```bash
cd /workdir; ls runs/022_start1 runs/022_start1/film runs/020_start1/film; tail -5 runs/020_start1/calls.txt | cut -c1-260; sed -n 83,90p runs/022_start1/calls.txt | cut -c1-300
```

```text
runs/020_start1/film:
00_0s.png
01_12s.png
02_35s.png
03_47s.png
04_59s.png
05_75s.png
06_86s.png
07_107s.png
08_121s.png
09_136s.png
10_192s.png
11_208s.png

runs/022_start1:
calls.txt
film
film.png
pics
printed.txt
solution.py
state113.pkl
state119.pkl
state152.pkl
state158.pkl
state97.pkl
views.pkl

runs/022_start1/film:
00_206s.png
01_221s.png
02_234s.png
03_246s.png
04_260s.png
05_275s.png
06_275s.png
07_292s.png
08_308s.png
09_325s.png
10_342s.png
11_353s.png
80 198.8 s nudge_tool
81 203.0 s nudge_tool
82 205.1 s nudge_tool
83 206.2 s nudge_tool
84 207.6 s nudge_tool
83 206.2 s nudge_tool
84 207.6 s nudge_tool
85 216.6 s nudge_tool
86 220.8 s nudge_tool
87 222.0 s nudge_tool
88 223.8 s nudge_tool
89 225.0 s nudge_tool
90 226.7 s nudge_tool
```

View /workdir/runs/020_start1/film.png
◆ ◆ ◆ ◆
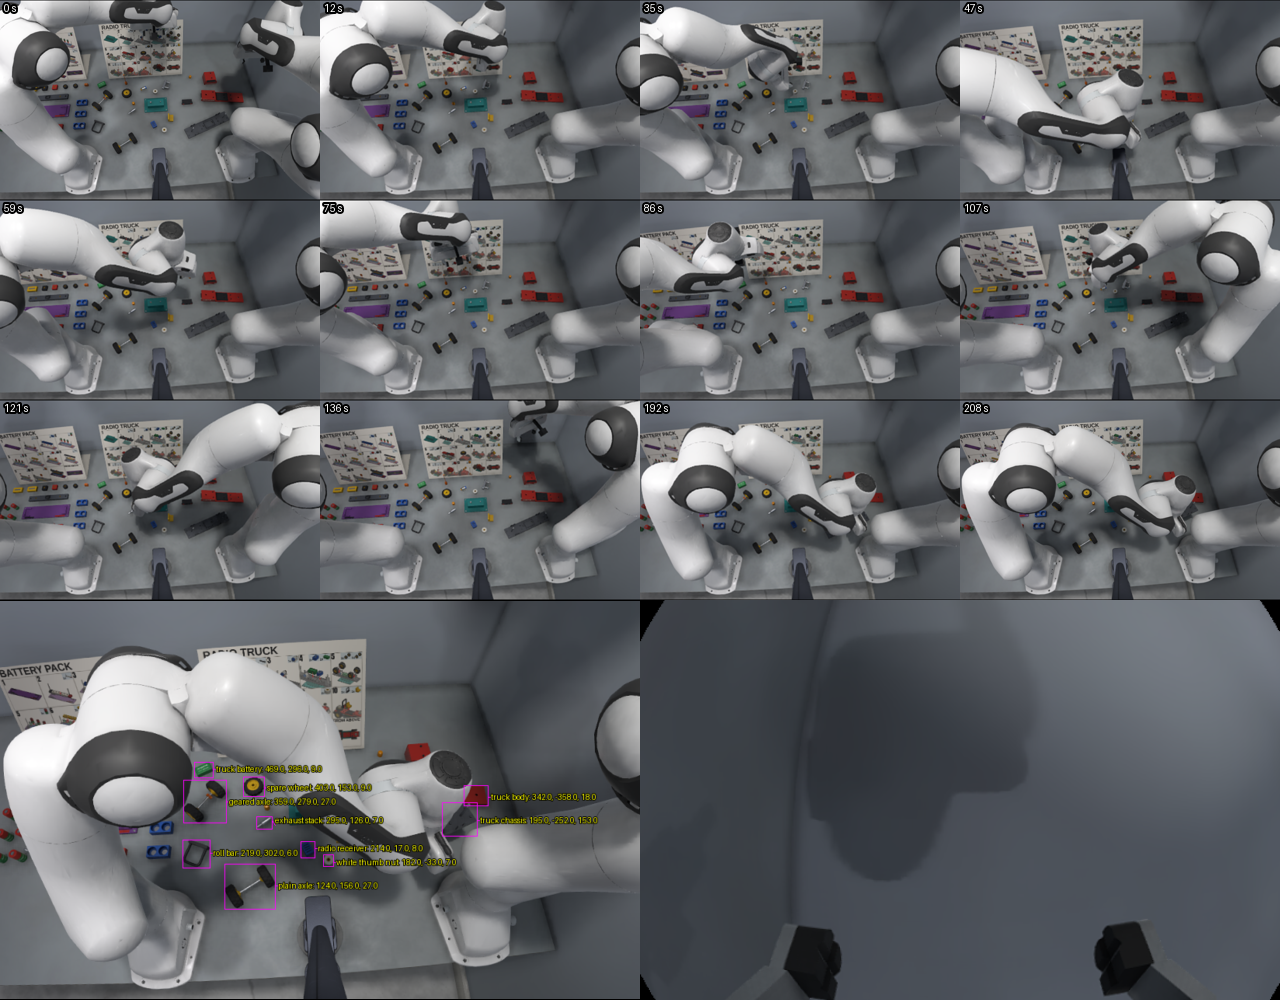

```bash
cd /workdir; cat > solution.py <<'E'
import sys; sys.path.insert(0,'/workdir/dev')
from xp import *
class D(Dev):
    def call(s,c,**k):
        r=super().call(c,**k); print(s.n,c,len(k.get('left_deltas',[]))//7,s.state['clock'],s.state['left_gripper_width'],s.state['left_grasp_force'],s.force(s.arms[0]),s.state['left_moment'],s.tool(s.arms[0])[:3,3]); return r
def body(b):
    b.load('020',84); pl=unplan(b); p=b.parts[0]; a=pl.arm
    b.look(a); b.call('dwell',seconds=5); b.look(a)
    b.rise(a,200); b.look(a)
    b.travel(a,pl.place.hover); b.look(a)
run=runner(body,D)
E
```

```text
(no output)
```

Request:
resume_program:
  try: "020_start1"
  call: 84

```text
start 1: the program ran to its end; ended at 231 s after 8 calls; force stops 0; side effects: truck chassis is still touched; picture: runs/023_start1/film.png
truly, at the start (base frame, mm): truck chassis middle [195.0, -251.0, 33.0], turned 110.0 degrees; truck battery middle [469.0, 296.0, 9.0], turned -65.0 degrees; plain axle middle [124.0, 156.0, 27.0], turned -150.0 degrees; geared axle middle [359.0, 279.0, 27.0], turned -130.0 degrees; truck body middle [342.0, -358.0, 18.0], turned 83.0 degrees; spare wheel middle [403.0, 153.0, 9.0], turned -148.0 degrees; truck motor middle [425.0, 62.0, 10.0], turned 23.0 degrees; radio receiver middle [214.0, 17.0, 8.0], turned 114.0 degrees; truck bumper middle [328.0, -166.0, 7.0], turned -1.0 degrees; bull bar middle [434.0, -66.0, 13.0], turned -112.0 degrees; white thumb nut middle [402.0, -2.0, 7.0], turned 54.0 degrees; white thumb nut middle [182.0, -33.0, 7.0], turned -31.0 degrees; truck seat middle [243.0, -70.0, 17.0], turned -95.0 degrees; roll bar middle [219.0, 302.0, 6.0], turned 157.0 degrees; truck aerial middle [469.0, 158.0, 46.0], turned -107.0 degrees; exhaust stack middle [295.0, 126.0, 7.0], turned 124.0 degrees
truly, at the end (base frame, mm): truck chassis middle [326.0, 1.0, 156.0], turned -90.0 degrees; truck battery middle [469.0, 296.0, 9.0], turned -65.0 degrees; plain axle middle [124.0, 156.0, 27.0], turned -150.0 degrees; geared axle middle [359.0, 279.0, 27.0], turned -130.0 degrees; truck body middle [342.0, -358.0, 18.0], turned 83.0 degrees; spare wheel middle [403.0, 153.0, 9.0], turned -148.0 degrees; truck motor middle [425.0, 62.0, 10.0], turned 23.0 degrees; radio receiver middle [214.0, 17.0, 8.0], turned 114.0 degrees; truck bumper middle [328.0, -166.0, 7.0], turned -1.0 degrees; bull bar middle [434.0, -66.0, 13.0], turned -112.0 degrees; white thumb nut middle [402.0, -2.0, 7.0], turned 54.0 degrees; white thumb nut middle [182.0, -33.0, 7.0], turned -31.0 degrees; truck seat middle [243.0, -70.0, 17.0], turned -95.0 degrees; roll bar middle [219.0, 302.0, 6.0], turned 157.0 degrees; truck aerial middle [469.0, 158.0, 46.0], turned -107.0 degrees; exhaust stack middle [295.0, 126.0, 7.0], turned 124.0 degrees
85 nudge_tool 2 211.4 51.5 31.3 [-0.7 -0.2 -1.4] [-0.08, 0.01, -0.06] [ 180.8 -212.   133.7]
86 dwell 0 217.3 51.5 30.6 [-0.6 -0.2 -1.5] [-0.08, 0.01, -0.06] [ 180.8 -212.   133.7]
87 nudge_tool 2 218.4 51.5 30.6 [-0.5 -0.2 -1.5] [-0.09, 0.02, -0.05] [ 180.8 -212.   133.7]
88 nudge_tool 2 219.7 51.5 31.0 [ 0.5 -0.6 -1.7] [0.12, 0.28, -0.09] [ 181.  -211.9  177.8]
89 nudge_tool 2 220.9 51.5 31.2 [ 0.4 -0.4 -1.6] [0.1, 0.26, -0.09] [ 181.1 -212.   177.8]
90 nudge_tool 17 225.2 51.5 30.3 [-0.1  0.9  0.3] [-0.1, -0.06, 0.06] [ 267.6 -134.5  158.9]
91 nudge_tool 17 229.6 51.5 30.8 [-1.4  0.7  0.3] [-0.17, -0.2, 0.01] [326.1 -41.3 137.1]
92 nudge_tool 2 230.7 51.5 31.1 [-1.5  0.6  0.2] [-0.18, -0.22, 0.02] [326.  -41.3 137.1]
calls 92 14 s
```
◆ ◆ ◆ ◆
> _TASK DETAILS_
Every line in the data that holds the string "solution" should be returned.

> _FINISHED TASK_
solution.py
cd /workdir; cat > solution.py <<'E'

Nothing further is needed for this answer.